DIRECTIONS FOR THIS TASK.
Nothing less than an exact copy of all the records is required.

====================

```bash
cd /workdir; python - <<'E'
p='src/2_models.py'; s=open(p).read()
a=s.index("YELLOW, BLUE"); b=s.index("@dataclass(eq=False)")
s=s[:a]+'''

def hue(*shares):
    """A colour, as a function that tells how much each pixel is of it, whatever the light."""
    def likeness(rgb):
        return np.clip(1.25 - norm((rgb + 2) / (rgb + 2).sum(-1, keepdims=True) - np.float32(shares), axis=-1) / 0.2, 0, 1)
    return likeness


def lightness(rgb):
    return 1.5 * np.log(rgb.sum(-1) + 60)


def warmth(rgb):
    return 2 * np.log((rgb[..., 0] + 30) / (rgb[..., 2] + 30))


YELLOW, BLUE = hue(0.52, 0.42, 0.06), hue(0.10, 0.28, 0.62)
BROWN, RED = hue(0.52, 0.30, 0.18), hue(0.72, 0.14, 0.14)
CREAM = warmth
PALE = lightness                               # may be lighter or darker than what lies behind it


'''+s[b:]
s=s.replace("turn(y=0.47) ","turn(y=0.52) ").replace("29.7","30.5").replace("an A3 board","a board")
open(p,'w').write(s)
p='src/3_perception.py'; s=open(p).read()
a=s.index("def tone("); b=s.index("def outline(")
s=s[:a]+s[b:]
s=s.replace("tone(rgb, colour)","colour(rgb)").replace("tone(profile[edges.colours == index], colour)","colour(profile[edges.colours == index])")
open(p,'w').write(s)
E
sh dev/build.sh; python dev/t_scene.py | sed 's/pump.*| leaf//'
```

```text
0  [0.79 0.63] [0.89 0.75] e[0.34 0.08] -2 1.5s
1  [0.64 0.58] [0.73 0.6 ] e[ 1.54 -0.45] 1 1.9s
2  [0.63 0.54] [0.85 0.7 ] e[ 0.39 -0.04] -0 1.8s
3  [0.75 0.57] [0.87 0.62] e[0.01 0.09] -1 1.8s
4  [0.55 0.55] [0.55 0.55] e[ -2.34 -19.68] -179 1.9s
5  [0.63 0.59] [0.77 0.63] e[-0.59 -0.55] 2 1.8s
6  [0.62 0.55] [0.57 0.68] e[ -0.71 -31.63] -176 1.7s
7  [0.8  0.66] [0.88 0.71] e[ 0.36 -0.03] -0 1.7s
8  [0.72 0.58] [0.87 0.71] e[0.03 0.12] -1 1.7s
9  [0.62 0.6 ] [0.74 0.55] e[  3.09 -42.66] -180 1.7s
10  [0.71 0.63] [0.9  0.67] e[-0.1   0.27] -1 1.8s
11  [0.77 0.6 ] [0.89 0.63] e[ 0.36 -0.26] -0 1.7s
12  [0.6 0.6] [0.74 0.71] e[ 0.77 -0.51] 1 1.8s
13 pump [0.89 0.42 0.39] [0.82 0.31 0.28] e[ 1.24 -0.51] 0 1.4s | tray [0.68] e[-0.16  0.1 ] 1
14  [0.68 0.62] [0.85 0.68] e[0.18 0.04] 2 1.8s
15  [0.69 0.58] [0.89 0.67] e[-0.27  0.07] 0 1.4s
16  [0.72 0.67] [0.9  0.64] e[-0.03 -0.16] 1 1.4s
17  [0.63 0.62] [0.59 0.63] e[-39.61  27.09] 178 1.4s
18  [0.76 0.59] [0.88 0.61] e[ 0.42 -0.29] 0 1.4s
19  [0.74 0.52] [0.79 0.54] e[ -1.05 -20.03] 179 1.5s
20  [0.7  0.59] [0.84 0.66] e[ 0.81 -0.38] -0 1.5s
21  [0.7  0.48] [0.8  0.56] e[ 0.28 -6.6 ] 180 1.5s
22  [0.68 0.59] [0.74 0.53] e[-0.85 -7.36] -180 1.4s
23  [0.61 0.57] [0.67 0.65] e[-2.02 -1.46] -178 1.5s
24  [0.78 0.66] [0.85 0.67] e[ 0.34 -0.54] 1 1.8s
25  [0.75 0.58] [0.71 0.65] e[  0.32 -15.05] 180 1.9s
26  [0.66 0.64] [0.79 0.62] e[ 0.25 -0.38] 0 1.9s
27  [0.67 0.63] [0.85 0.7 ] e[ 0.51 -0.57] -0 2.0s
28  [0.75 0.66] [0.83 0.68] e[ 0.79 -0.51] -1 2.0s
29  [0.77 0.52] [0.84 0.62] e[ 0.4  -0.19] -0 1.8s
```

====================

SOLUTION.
```bash
cd /workdir; python - <<'E'
p='src/2_models.py'; s=open(p).read()
a=s.index("YELLOW, BLUE"); b=s.index("@dataclass(eq=False)")
s=s[:a]+'''

def hue(*shares):
    """A colour, as a function that tells how much each pixel is of it, whatever the light."""
    def likeness(rgb):
        return np.clip(1.25 - norm((rgb + 2) / (rgb + 2).sum(-1, keepdims=True) - np.float32(shares), axis=-1) / 0.2, 0, 1)
    return likeness


def lightness(rgb):
    return 1.5 * np.log(rgb.sum(-1) + 60)


def warmth(rgb):
    return 2 * np.log((rgb[..., 0] + 30) / (rgb[..., 2] + 30))


YELLOW, BLUE = hue(0.52, 0.42, 0.06), hue(0.10, 0.28, 0.62)
BROWN, RED = hue(0.52, 0.30, 0.18), hue(0.72, 0.14, 0.14)
CREAM = warmth
PALE = lightness                               # may be lighter or darker than what lies behind it


'''+s[b:]
s=s.replace("turn(y=0.47) ","turn(y=0.52) ").replace("29.7","30.5").replace("an A3 board","a board")
open(p,'w').write(s)
p='src/3_perception.py'; s=open(p).read()
a=s.index("def tone("); b=s.index("def outline(")
s=s[:a]+s[b:]
s=s.replace("tone(rgb, colour)","colour(rgb)").replace("tone(profile[edges.colours == index], colour)","colour(profile[edges.colours == index])")
open(p,'w').write(s)
E
sh dev/build.sh; python dev/t_scene.py | sed 's/pump.*| leaf//'
```

```text
0  [0.79 0.63] [0.89 0.75] e[0.34 0.08] -2 1.5s
1  [0.64 0.58] [0.73 0.6 ] e[ 1.54 -0.45] 1 1.9s
2  [0.63 0.54] [0.85 0.7 ] e[ 0.39 -0.04] -0 1.8s
3  [0.75 0.57] [0.87 0.62] e[0.01 0.09] -1 1.8s
4  [0.55 0.55] [0.55 0.55] e[ -2.34 -19.68] -179 1.9s
5  [0.63 0.59] [0.77 0.63] e[-0.59 -0.55] 2 1.8s
6  [0.62 0.55] [0.57 0.68] e[ -0.71 -31.63] -176 1.7s
7  [0.8  0.66] [0.88 0.71] e[ 0.36 -0.03] -0 1.7s
8  [0.72 0.58] [0.87 0.71] e[0.03 0.12] -1 1.7s
9  [0.62 0.6 ] [0.74 0.55] e[  3.09 -42.66] -180 1.7s
10  [0.71 0.63] [0.9  0.67] e[-0.1   0.27] -1 1.8s
11  [0.77 0.6 ] [0.89 0.63] e[ 0.36 -0.26] -0 1.7s
12  [0.6 0.6] [0.74 0.71] e[ 0.77 -0.51] 1 1.8s
13 pump [0.89 0.42 0.39] [0.82 0.31 0.28] e[ 1.24 -0.51] 0 1.4s | tray [0.68] e[-0.16  0.1 ] 1
14  [0.68 0.62] [0.85 0.68] e[0.18 0.04] 2 1.8s
15  [0.69 0.58] [0.89 0.67] e[-0.27  0.07] 0 1.4s
16  [0.72 0.67] [0.9  0.64] e[-0.03 -0.16] 1 1.4s
17  [0.63 0.62] [0.59 0.63] e[-39.61  27.09] 178 1.4s
18  [0.76 0.59] [0.88 0.61] e[ 0.42 -0.29] 0 1.4s
19  [0.74 0.52] [0.79 0.54] e[ -1.05 -20.03] 179 1.5s
20  [0.7  0.59] [0.84 0.66] e[ 0.81 -0.38] -0 1.5s
21  [0.7  0.48] [0.8  0.56] e[ 0.28 -6.6 ] 180 1.5s
22  [0.68 0.59] [0.74 0.53] e[-0.85 -7.36] -180 1.4s
23  [0.61 0.57] [0.67 0.65] e[-2.02 -1.46] -178 1.5s
24  [0.78 0.66] [0.85 0.67] e[ 0.34 -0.54] 1 1.8s
25  [0.75 0.58] [0.71 0.65] e[  0.32 -15.05] 180 1.9s
26  [0.66 0.64] [0.79 0.62] e[ 0.25 -0.38] 0 1.9s
27  [0.67 0.63] [0.85 0.7 ] e[ 0.51 -0.57] -0 2.0s
28  [0.75 0.66] [0.83 0.68] e[ 0.79 -0.51] -1 2.0s
29  [0.77 0.52] [0.84 0.62] e[ 0.4  -0.19] -0 1.8s
```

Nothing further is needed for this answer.